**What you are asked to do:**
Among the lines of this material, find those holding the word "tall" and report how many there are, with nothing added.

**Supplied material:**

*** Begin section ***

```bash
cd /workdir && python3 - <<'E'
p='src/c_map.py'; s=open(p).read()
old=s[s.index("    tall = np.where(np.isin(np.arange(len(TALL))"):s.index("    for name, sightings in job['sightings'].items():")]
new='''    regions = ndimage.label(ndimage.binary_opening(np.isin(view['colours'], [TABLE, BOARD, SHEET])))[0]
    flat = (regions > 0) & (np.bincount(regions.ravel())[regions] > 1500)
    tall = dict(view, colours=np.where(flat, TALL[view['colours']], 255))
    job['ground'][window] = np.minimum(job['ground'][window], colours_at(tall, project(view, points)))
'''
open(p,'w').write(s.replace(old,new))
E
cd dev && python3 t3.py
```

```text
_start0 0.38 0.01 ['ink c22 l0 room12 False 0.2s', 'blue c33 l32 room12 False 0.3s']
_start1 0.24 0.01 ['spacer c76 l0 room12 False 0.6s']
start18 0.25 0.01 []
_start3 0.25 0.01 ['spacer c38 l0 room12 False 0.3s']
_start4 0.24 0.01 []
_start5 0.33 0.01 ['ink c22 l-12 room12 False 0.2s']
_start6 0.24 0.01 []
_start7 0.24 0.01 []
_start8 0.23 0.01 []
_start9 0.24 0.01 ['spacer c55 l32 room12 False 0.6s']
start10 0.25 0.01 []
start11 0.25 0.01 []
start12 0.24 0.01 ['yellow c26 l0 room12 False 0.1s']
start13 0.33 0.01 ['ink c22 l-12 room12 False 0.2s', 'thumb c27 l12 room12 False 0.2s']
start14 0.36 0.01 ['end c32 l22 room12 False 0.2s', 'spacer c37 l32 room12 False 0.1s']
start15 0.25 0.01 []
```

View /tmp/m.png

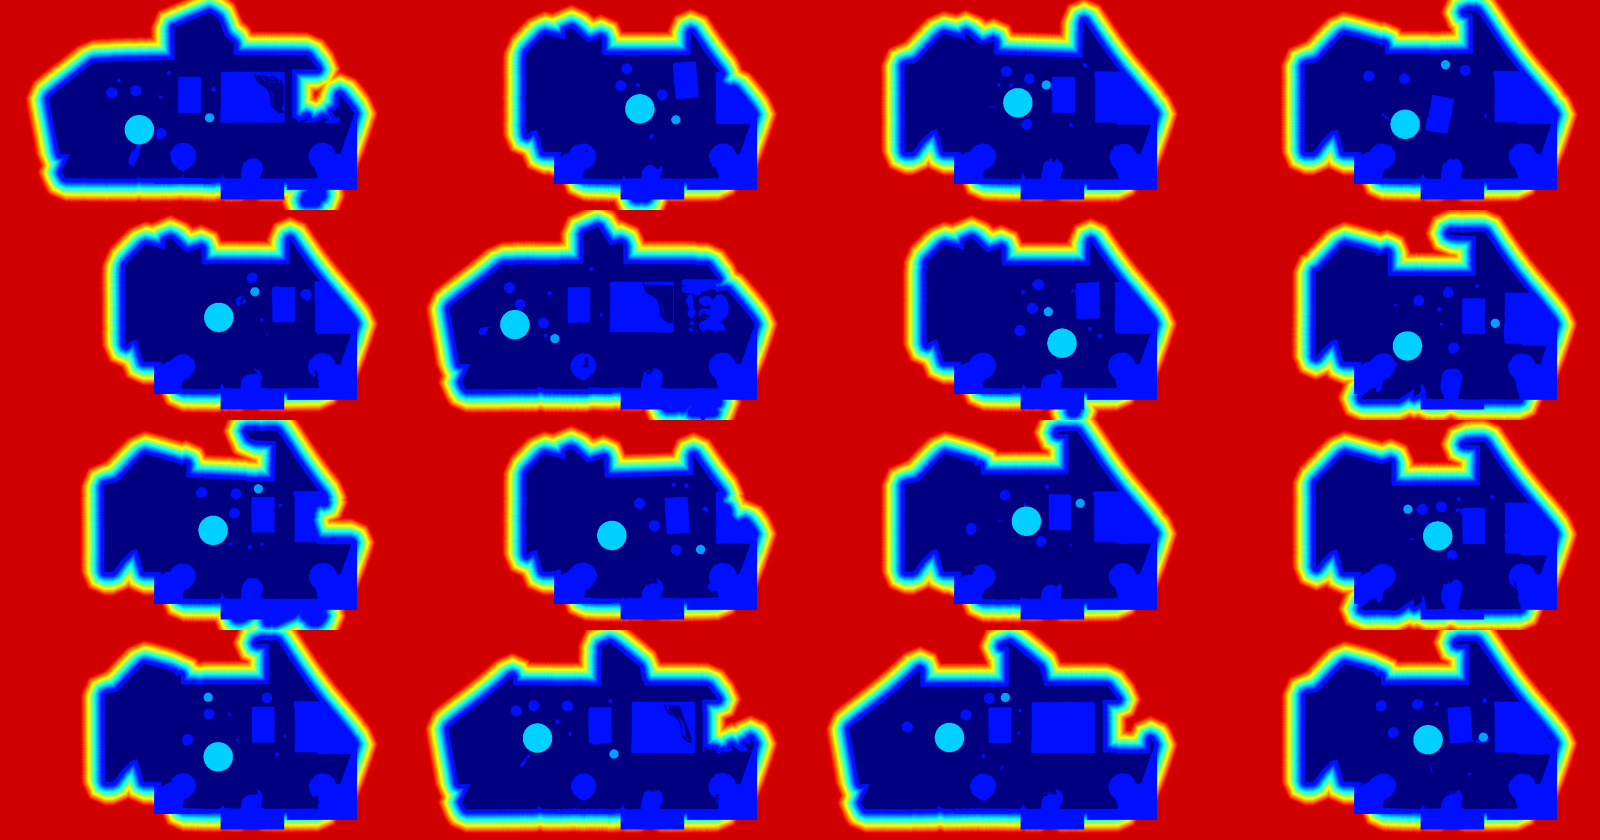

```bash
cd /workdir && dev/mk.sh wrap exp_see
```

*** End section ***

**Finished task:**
3